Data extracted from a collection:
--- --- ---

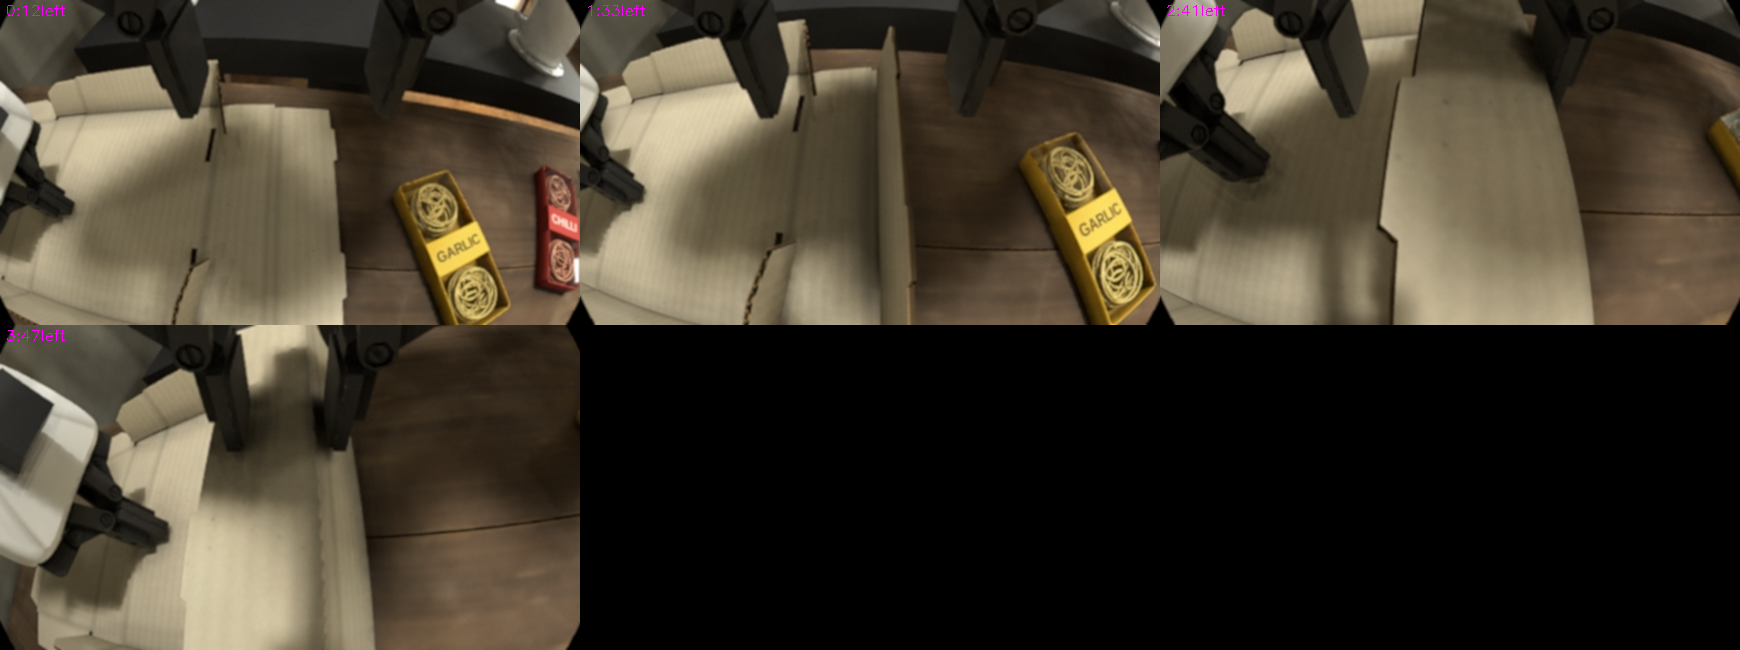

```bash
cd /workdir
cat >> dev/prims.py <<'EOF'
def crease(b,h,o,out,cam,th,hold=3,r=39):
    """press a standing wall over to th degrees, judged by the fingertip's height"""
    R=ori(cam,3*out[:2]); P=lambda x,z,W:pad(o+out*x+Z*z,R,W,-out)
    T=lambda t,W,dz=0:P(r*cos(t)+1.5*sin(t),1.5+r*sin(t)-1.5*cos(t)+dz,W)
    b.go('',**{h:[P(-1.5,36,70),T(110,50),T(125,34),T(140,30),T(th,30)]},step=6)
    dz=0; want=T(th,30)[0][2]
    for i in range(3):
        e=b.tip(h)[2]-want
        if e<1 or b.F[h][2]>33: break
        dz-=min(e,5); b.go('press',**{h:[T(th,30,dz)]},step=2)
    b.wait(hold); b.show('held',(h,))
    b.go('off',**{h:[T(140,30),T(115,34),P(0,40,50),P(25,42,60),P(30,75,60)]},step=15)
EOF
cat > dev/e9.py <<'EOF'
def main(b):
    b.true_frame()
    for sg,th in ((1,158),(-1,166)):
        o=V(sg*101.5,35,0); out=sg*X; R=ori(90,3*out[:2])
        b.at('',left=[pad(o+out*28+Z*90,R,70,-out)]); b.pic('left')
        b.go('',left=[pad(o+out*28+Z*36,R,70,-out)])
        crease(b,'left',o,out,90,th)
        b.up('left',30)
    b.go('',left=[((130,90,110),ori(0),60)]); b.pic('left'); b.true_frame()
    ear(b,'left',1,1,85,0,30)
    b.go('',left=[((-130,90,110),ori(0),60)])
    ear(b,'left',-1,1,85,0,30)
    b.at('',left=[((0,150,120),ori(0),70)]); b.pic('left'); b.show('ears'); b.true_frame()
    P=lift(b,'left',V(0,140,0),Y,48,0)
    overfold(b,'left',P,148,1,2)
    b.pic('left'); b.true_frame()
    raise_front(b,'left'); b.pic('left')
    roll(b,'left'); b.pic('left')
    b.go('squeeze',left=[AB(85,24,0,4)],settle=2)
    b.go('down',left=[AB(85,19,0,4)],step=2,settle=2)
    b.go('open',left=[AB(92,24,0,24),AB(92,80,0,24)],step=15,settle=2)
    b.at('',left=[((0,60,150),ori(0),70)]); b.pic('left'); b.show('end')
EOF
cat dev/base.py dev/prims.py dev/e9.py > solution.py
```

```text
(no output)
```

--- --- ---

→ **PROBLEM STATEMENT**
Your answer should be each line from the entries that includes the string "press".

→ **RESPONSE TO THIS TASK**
    """press a standing wall over to th degrees, judged by the fingertip's height"""
        dz-=min(e,5); b.go('press',**{h:[T(th,30,dz)]},step=2)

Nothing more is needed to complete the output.